As corporate scandals and unethical business practices continue to make news, it's encouraging that one of Cincinnati's largest high schools will join a nationwide push to teach good business ethics to students. The new curriculum, which defines ethics as rules, or standards, for right/good behavior or actions, comes from Junior Achievement.
Elder High School, an all-boys Catholic school on the west side of Cincinnati, will include the ethics curriculum in teacher Tim Schira's Junior Achievement Economics class.
Joe Maas, vice president of operations at JTM Provisions in Harrison, and a Junior Achievement volunteer mentor in area schools for 11 years, is helping with the launch. The new curriculum, he said, "will definitely ensure that ethics is a part of every teacher's time, business ethics especially."
Nationwide, the ethics lessons will become part of Junior Achievement's mentoring programs in grades 4-12 and eventually reach more than 3 million U.S. students annually. Junior Achievement, based in Colorado Springs, Colo., is dedicated to educating young people about business, economics and free enterprise.

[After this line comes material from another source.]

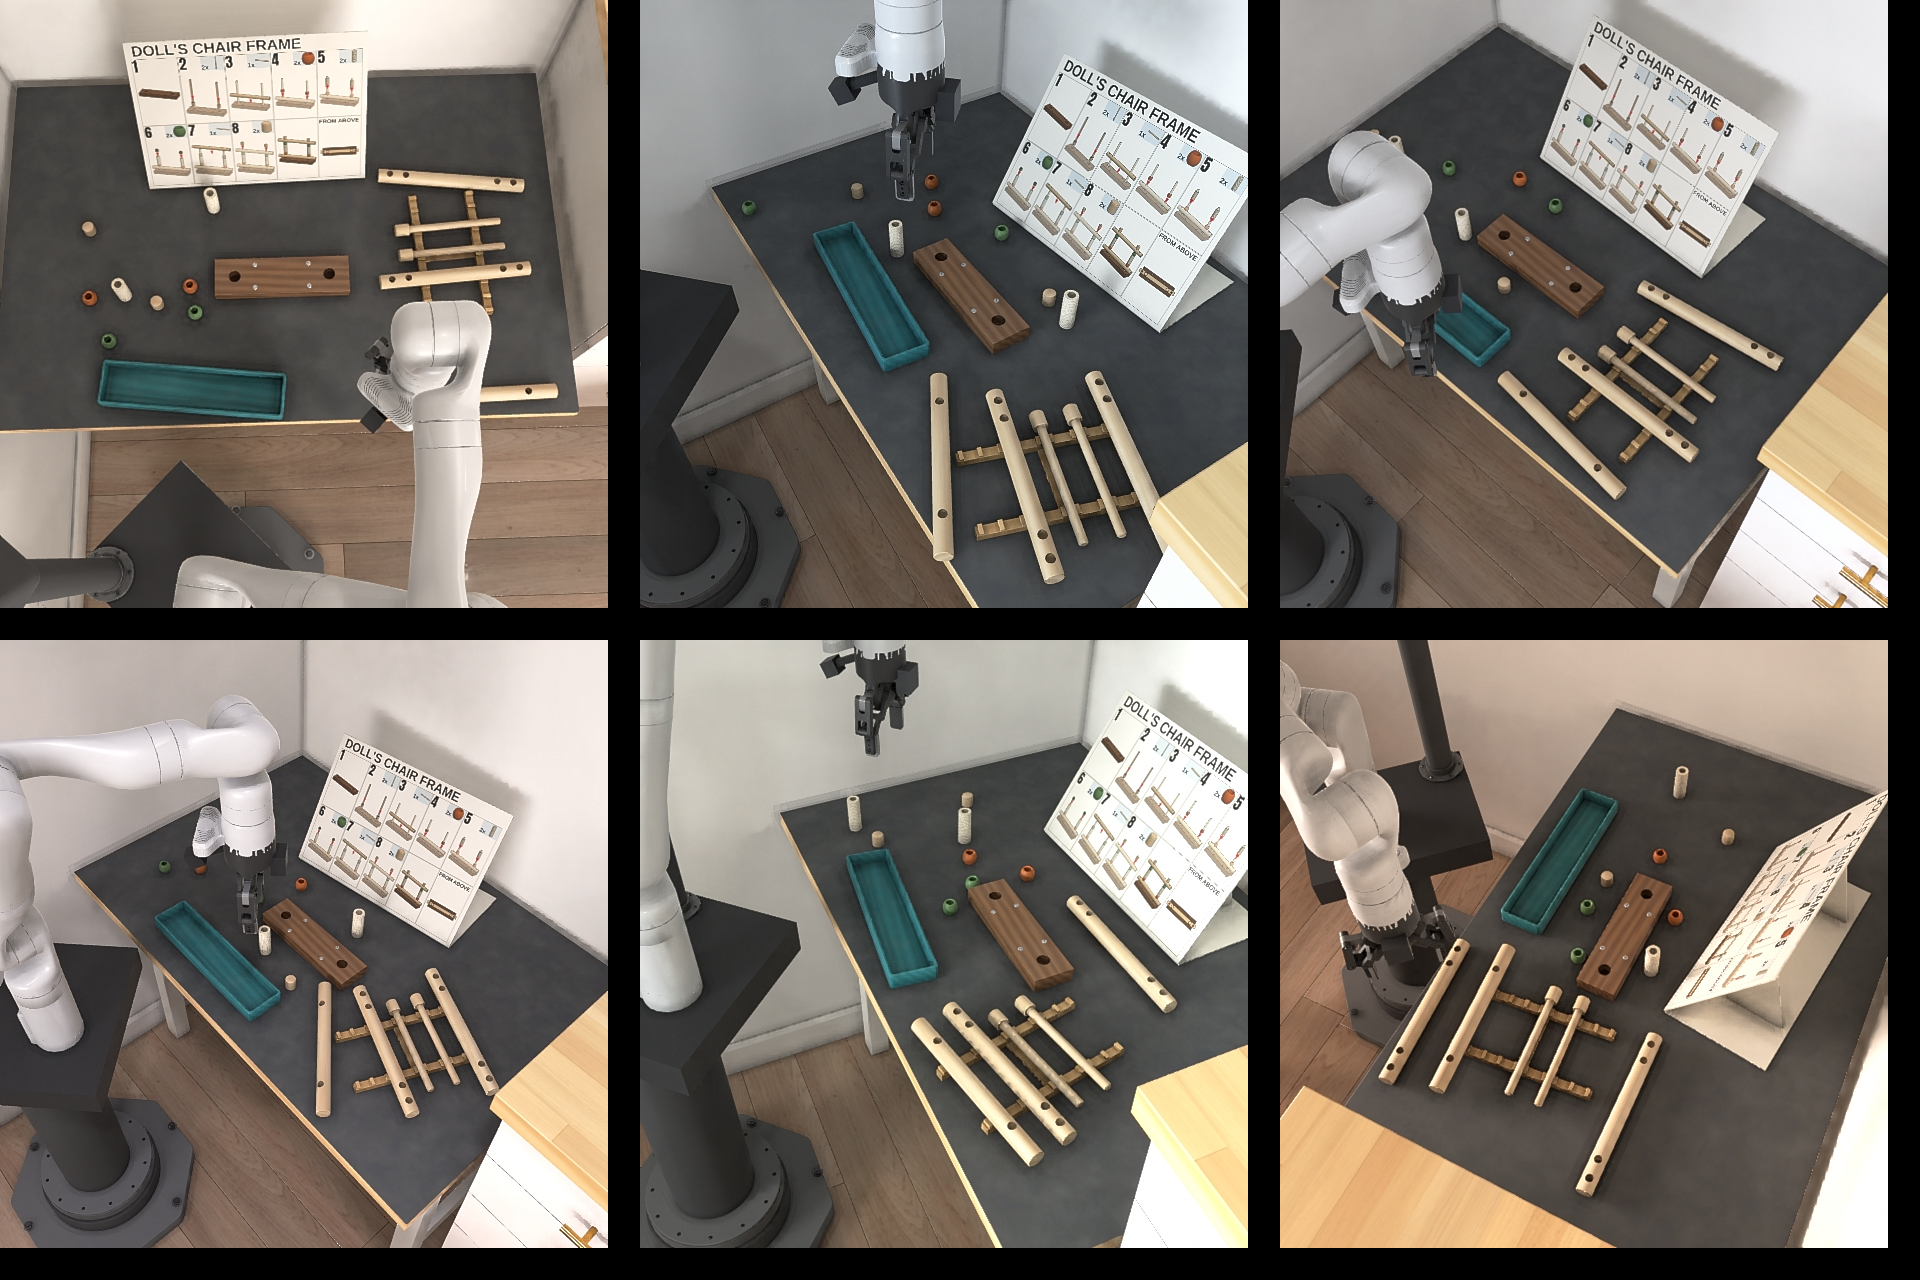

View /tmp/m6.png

There's certainly a need. In a Junior Achievement/Harris Interactive online survey released last week, nearly half - 45 percent - of teens who responded said they think today's business leaders were unethical. More telling, 33 percent of the teens said they would act unethically to get ahead or make money if they knew for sure they would never be caught.
"Clearly, some of the economic problems we are experiencing today are related to the immoral and unethical business practices that were conducted," Maas told The Enquirer.
The reputation and credibility of many businesses and corporations have suffered in the scandal fallout. It's notable that New York-based Deloitte & Touche, is paying the $1 million cost of the JA project for schools across the country. Like other accounting and auditing firms, D&T has faced its own ethics questions recently. It was tangled in a dispute with former client Adelphia Communications Corp., which filed bankruptcy in 2002 and has come under fire from federal regulators. Deloitte & Touche's part in developing the new JA program is one effort to restore confidence in the capital market system.
Here's the hopeful news from the Junior Achievement/Harris survey of teens: More than half - 56 percent-agreed that "people who practice good business ethics are more successful" than those who don't and 66 percent still believe you don't have to "play loose with rules" to be successful.
Let's teach all students - and remind adults -- that responsible, ethical behavior is the true cornerstone of the American free enterprise system.